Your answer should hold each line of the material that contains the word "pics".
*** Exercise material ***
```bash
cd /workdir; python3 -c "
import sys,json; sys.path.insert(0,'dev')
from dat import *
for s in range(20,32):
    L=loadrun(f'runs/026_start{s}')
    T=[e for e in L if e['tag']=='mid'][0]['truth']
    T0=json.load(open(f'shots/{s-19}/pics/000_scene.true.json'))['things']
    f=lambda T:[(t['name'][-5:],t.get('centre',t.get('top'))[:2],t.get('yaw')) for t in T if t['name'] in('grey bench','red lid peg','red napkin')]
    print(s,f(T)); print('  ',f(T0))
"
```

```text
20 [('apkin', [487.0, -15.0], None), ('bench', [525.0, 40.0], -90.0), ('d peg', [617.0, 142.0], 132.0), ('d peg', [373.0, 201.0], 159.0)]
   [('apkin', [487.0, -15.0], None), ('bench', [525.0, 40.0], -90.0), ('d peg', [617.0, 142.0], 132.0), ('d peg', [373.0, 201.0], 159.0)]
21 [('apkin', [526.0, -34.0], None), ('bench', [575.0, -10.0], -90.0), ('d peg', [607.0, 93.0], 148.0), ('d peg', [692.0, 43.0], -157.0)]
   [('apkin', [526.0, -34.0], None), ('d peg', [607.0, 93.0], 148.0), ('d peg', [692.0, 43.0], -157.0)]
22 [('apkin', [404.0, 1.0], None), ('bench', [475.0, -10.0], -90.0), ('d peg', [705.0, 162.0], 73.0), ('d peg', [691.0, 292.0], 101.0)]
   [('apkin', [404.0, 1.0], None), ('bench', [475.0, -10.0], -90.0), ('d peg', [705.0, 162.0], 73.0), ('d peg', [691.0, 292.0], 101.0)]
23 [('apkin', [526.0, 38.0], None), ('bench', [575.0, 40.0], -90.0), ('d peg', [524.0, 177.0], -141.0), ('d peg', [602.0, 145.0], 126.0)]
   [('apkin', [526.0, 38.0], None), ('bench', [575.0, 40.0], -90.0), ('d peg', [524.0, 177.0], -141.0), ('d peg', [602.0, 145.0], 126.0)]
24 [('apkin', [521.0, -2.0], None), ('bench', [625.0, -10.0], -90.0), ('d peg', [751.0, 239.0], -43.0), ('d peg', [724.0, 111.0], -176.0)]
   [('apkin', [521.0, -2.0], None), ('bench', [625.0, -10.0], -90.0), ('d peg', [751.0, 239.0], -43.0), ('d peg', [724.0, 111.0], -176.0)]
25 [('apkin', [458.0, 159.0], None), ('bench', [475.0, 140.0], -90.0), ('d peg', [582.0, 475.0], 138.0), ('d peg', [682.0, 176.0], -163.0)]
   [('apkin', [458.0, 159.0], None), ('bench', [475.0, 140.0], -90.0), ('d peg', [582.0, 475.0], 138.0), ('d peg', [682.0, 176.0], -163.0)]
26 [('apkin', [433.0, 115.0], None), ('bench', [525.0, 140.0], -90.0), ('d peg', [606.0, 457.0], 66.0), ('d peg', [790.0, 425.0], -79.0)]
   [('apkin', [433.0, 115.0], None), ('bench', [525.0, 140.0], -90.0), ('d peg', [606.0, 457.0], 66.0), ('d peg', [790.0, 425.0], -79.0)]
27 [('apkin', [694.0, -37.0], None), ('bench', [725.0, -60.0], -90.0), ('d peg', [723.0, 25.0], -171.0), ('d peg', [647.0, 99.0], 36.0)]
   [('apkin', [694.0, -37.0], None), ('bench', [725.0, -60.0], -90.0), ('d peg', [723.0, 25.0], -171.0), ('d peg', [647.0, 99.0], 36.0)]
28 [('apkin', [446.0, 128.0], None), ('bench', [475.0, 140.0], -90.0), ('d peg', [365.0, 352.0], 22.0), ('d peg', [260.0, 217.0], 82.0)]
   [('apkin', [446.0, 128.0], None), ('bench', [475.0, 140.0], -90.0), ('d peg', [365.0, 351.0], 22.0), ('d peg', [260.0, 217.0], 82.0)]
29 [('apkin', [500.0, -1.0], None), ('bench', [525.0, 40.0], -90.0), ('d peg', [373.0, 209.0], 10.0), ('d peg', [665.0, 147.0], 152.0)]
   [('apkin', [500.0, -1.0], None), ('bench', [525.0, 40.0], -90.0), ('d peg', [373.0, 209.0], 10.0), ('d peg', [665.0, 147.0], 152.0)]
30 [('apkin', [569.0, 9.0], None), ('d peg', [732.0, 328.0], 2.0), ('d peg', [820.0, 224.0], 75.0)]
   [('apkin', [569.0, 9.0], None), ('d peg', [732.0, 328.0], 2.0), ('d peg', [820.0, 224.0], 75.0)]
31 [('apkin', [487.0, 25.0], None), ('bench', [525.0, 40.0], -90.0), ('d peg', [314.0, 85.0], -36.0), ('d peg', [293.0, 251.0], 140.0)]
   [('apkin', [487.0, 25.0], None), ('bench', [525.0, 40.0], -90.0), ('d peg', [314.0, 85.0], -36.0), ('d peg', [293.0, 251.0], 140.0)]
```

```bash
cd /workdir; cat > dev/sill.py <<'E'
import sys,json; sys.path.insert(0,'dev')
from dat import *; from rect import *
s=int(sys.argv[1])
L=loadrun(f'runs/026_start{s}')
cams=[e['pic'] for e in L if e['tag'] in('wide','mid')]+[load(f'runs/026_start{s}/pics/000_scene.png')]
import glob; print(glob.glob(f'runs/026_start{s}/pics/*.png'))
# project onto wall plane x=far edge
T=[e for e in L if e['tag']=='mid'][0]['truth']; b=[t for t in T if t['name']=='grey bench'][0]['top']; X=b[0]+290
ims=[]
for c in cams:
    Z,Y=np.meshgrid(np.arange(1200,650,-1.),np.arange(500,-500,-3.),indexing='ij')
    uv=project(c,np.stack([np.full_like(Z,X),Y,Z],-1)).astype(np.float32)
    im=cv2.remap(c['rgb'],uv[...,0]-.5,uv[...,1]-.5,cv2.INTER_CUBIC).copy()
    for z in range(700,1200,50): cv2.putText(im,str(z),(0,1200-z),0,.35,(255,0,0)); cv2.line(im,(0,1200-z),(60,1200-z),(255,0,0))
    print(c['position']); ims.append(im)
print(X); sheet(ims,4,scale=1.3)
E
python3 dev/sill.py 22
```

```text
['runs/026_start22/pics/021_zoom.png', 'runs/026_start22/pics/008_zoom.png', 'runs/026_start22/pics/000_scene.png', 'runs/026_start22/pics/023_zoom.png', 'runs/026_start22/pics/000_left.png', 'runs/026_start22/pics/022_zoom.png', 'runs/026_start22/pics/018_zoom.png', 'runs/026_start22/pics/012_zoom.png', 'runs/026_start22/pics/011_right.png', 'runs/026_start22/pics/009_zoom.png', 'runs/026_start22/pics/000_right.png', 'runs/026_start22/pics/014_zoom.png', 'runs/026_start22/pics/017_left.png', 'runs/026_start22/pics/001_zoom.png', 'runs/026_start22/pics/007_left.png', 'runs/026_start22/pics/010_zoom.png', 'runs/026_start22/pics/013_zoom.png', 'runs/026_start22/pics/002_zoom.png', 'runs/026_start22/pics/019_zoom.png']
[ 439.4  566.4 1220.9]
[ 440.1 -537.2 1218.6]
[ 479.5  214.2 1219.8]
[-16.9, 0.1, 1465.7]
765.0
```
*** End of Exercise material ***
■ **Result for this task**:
    T0=json.load(open(f'shots/{s-19}/pics/000_scene.true.json'))['things']
cams=[e['pic'] for e in L if e['tag'] in('wide','mid')]+[load(f'runs/026_start{s}/pics/000_scene.png')]
import glob; print(glob.glob(f'runs/026_start{s}/pics/*.png'))
['runs/026_start22/pics/021_zoom.png', 'runs/026_start22/pics/008_zoom.png', 'runs/026_start22/pics/000_scene.png', 'runs/026_start22/pics/023_zoom.png', 'runs/026_start22/pics/000_left.png', 'runs/026_start22/pics/022_zoom.png', 'runs/026_start22/pics/018_zoom.png', 'runs/026_start22/pics/012_zoom.png', 'runs/026_start22/pics/011_right.png', 'runs/026_start22/pics/009_zoom.png', 'runs/026_start22/pics/000_right.png', 'runs/026_start22/pics/014_zoom.png', 'runs/026_start22/pics/017_left.png', 'runs/026_start22/pics/001_zoom.png', 'runs/026_start22/pics/007_left.png', 'runs/026_start22/pics/010_zoom.png', 'runs/026_start22/pics/013_zoom.png', 'runs/026_start22/pics/002_zoom.png', 'runs/026_start22/pics/019_zoom.png']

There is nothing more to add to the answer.